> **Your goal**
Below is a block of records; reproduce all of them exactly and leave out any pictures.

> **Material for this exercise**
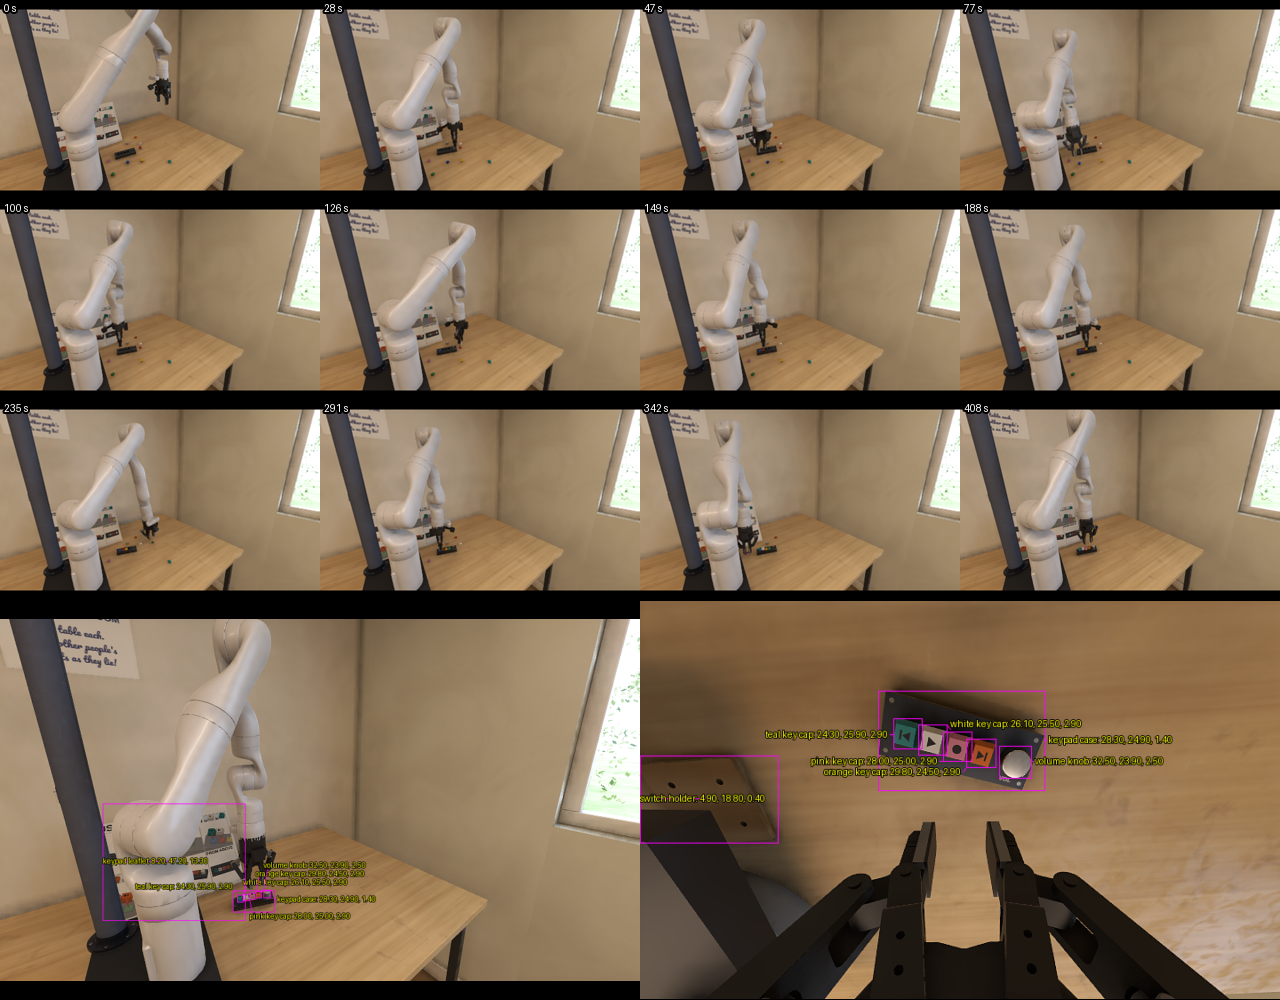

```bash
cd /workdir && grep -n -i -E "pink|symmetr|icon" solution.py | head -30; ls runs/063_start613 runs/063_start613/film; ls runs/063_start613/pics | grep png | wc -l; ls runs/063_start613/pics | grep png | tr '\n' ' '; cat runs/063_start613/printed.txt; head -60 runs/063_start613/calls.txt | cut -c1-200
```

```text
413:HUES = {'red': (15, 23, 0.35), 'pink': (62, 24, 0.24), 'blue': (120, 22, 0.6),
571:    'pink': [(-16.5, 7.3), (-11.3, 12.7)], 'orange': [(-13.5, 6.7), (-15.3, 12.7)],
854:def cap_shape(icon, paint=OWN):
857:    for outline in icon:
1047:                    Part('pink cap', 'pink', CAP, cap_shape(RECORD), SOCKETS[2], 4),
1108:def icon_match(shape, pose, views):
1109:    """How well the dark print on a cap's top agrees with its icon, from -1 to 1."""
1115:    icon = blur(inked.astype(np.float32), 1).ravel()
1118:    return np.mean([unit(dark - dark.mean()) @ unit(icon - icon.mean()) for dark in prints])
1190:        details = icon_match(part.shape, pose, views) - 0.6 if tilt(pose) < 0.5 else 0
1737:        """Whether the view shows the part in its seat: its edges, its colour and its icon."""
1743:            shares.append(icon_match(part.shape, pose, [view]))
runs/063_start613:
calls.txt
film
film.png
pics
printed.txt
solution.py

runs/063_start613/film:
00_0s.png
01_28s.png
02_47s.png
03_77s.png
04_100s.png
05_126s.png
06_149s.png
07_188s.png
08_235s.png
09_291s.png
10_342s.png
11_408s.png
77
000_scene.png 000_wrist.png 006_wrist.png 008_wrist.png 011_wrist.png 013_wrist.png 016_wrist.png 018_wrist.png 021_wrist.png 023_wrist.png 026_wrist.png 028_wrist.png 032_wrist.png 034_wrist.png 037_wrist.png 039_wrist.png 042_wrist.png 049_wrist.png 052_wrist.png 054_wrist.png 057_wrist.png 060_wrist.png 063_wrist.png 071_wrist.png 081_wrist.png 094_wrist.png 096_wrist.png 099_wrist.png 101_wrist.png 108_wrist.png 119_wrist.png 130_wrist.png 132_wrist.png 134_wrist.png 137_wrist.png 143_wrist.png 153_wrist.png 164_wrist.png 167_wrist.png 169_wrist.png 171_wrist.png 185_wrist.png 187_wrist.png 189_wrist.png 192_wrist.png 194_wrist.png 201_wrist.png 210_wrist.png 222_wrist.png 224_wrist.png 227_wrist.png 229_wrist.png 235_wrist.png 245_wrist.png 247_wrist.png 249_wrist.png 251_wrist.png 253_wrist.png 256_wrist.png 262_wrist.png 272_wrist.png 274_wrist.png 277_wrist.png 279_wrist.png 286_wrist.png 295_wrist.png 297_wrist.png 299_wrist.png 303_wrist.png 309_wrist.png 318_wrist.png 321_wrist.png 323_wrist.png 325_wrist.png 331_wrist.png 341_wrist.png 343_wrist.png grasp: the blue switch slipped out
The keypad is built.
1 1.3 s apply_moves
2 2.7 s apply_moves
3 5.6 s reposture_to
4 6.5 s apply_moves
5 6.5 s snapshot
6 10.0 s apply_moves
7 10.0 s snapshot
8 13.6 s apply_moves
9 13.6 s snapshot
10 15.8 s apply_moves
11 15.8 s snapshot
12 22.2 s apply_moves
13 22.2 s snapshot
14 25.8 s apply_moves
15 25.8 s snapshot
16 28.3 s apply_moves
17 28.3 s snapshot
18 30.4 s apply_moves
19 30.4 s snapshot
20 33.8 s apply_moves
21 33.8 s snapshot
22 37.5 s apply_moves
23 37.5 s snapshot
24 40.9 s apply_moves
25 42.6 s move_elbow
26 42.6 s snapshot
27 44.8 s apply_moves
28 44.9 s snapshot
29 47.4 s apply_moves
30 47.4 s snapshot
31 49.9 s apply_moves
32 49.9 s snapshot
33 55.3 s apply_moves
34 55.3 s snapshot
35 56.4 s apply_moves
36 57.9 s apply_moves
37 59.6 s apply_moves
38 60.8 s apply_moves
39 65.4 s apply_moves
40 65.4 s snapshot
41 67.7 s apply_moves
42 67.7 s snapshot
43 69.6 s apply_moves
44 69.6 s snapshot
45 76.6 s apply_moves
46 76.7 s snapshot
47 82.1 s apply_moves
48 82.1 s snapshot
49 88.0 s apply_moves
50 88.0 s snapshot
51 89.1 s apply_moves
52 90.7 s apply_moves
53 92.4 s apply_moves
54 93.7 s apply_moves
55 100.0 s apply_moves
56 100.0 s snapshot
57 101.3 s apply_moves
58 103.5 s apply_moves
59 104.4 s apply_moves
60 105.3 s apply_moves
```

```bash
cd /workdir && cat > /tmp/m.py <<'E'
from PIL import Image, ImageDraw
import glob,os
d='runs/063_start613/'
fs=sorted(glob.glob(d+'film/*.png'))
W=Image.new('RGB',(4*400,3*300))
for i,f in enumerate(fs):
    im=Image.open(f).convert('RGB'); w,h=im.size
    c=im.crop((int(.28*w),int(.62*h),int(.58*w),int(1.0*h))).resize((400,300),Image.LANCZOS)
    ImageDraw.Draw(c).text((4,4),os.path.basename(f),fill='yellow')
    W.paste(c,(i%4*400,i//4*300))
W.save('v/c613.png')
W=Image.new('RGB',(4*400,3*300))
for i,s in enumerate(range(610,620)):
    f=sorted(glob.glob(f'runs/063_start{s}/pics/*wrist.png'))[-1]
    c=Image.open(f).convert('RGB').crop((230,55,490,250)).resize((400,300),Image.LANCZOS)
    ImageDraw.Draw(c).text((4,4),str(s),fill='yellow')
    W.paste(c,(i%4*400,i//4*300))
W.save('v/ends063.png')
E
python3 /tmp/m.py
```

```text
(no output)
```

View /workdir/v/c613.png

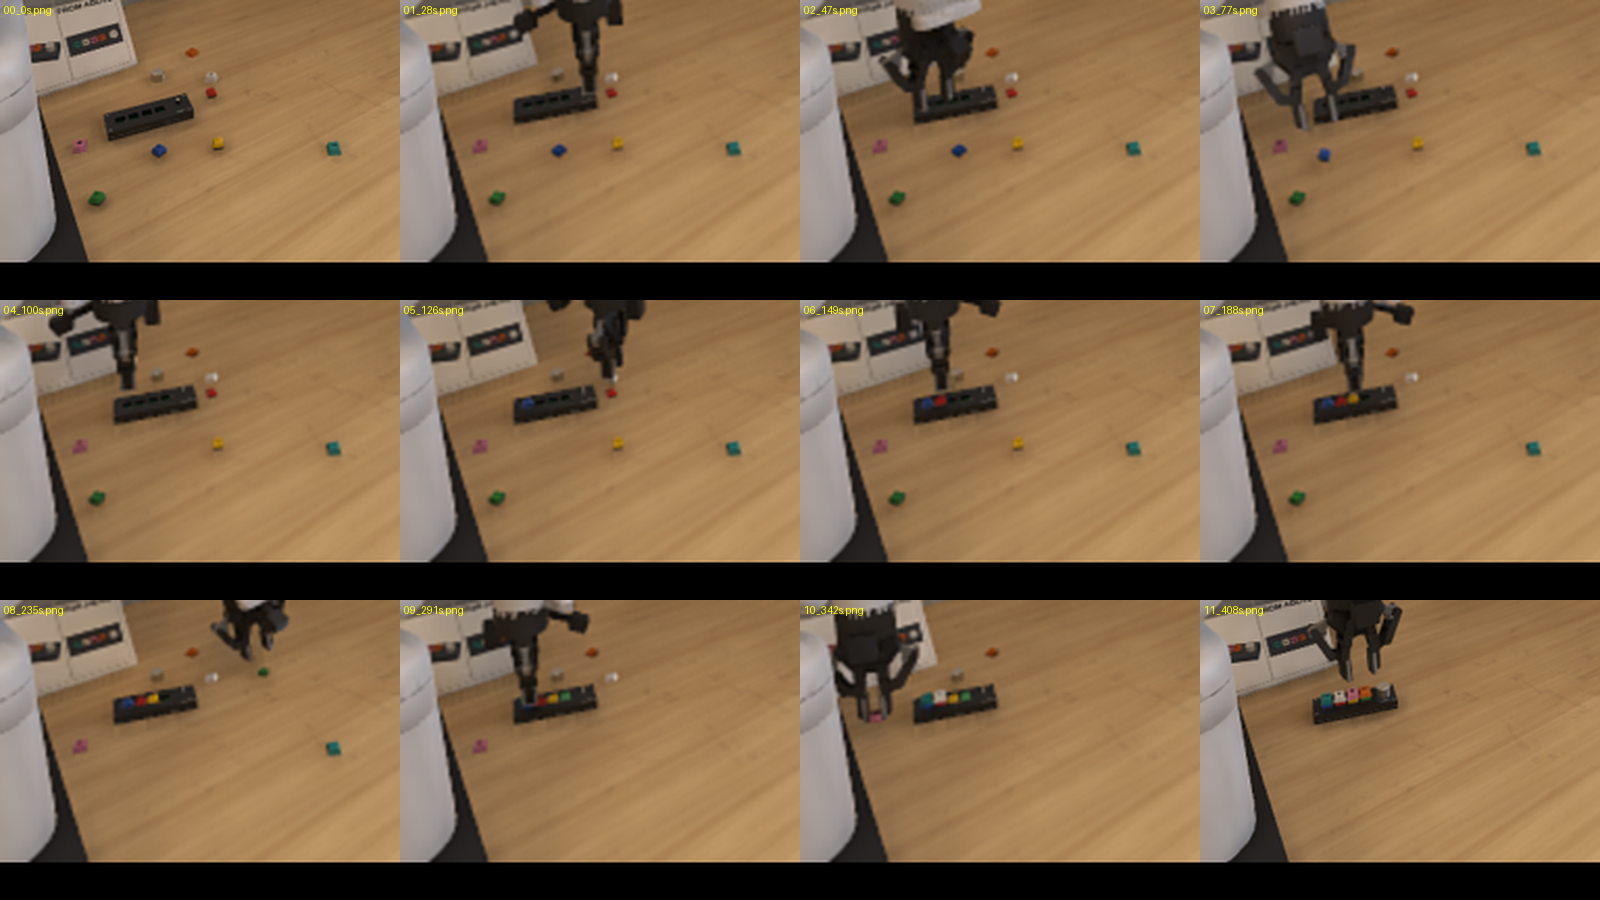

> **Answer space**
```bash
cd /workdir && grep -n -i -E "pink|symmetr|icon" solution.py | head -30; ls runs/063_start613 runs/063_start613/film; ls runs/063_start613/pics | grep png | wc -l; ls runs/063_start613/pics | grep png | tr '\n' ' '; cat runs/063_start613/printed.txt; head -60 runs/063_start613/calls.txt | cut -c1-200
```

```text
413:HUES = {'red': (15, 23, 0.35), 'pink': (62, 24, 0.24), 'blue': (120, 22, 0.6),
571:    'pink': [(-16.5, 7.3), (-11.3, 12.7)], 'orange': [(-13.5, 6.7), (-15.3, 12.7)],
854:def cap_shape(icon, paint=OWN):
857:    for outline in icon:
1047:                    Part('pink cap', 'pink', CAP, cap_shape(RECORD), SOCKETS[2], 4),
1108:def icon_match(shape, pose, views):
1109:    """How well the dark print on a cap's top agrees with its icon, from -1 to 1."""
1115:    icon = blur(inked.astype(np.float32), 1).ravel()
1118:    return np.mean([unit(dark - dark.mean()) @ unit(icon - icon.mean()) for dark in prints])
1190:        details = icon_match(part.shape, pose, views) - 0.6 if tilt(pose) < 0.5 else 0
1737:        """Whether the view shows the part in its seat: its edges, its colour and its icon."""
1743:            shares.append(icon_match(part.shape, pose, [view]))
runs/063_start613:
calls.txt
film
film.png
pics
printed.txt
solution.py

runs/063_start613/film:
00_0s.png
01_28s.png
02_47s.png
03_77s.png
04_100s.png
05_126s.png
06_149s.png
07_188s.png
08_235s.png
09_291s.png
10_342s.png
11_408s.png
77
000_scene.png 000_wrist.png 006_wrist.png 008_wrist.png 011_wrist.png 013_wrist.png 016_wrist.png 018_wrist.png 021_wrist.png 023_wrist.png 026_wrist.png 028_wrist.png 032_wrist.png 034_wrist.png 037_wrist.png 039_wrist.png 042_wrist.png 049_wrist.png 052_wrist.png 054_wrist.png 057_wrist.png 060_wrist.png 063_wrist.png 071_wrist.png 081_wrist.png 094_wrist.png 096_wrist.png 099_wrist.png 101_wrist.png 108_wrist.png 119_wrist.png 130_wrist.png 132_wrist.png 134_wrist.png 137_wrist.png 143_wrist.png 153_wrist.png 164_wrist.png 167_wrist.png 169_wrist.png 171_wrist.png 185_wrist.png 187_wrist.png 189_wrist.png 192_wrist.png 194_wrist.png 201_wrist.png 210_wrist.png 222_wrist.png 224_wrist.png 227_wrist.png 229_wrist.png 235_wrist.png 245_wrist.png 247_wrist.png 249_wrist.png 251_wrist.png 253_wrist.png 256_wrist.png 262_wrist.png 272_wrist.png 274_wrist.png 277_wrist.png 279_wrist.png 286_wrist.png 295_wrist.png 297_wrist.png 299_wrist.png 303_wrist.png 309_wrist.png 318_wrist.png 321_wrist.png 323_wrist.png 325_wrist.png 331_wrist.png 341_wrist.png 343_wrist.png grasp: the blue switch slipped out
The keypad is built.
1 1.3 s apply_moves
2 2.7 s apply_moves
3 5.6 s reposture_to
4 6.5 s apply_moves
5 6.5 s snapshot
6 10.0 s apply_moves
7 10.0 s snapshot
8 13.6 s apply_moves
9 13.6 s snapshot
10 15.8 s apply_moves
11 15.8 s snapshot
12 22.2 s apply_moves
13 22.2 s snapshot
14 25.8 s apply_moves
15 25.8 s snapshot
16 28.3 s apply_moves
17 28.3 s snapshot
18 30.4 s apply_moves
19 30.4 s snapshot
20 33.8 s apply_moves
21 33.8 s snapshot
22 37.5 s apply_moves
23 37.5 s snapshot
24 40.9 s apply_moves
25 42.6 s move_elbow
26 42.6 s snapshot
27 44.8 s apply_moves
28 44.9 s snapshot
29 47.4 s apply_moves
30 47.4 s snapshot
31 49.9 s apply_moves
32 49.9 s snapshot
33 55.3 s apply_moves
34 55.3 s snapshot
35 56.4 s apply_moves
36 57.9 s apply_moves
37 59.6 s apply_moves
38 60.8 s apply_moves
39 65.4 s apply_moves
40 65.4 s snapshot
41 67.7 s apply_moves
42 67.7 s snapshot
43 69.6 s apply_moves
44 69.6 s snapshot
45 76.6 s apply_moves
46 76.7 s snapshot
47 82.1 s apply_moves
48 82.1 s snapshot
49 88.0 s apply_moves
50 88.0 s snapshot
51 89.1 s apply_moves
52 90.7 s apply_moves
53 92.4 s apply_moves
54 93.7 s apply_moves
55 100.0 s apply_moves
56 100.0 s snapshot
57 101.3 s apply_moves
58 103.5 s apply_moves
59 104.4 s apply_moves
60 105.3 s apply_moves
```

```bash
cd /workdir && cat > /tmp/m.py <<'E'
from PIL import Image, ImageDraw
import glob,os
d='runs/063_start613/'
fs=sorted(glob.glob(d+'film/*.png'))
W=Image.new('RGB',(4*400,3*300))
for i,f in enumerate(fs):
    im=Image.open(f).convert('RGB'); w,h=im.size
    c=im.crop((int(.28*w),int(.62*h),int(.58*w),int(1.0*h))).resize((400,300),Image.LANCZOS)
    ImageDraw.Draw(c).text((4,4),os.path.basename(f),fill='yellow')
    W.paste(c,(i%4*400,i//4*300))
W.save('v/c613.png')
W=Image.new('RGB',(4*400,3*300))
for i,s in enumerate(range(610,620)):
    f=sorted(glob.glob(f'runs/063_start{s}/pics/*wrist.png'))[-1]
    c=Image.open(f).convert('RGB').crop((230,55,490,250)).resize((400,300),Image.LANCZOS)
    ImageDraw.Draw(c).text((4,4),str(s),fill='yellow')
    W.paste(c,(i%4*400,i//4*300))
W.save('v/ends063.png')
E
python3 /tmp/m.py
```

```text
(no output)
```

View /workdir/v/c613.png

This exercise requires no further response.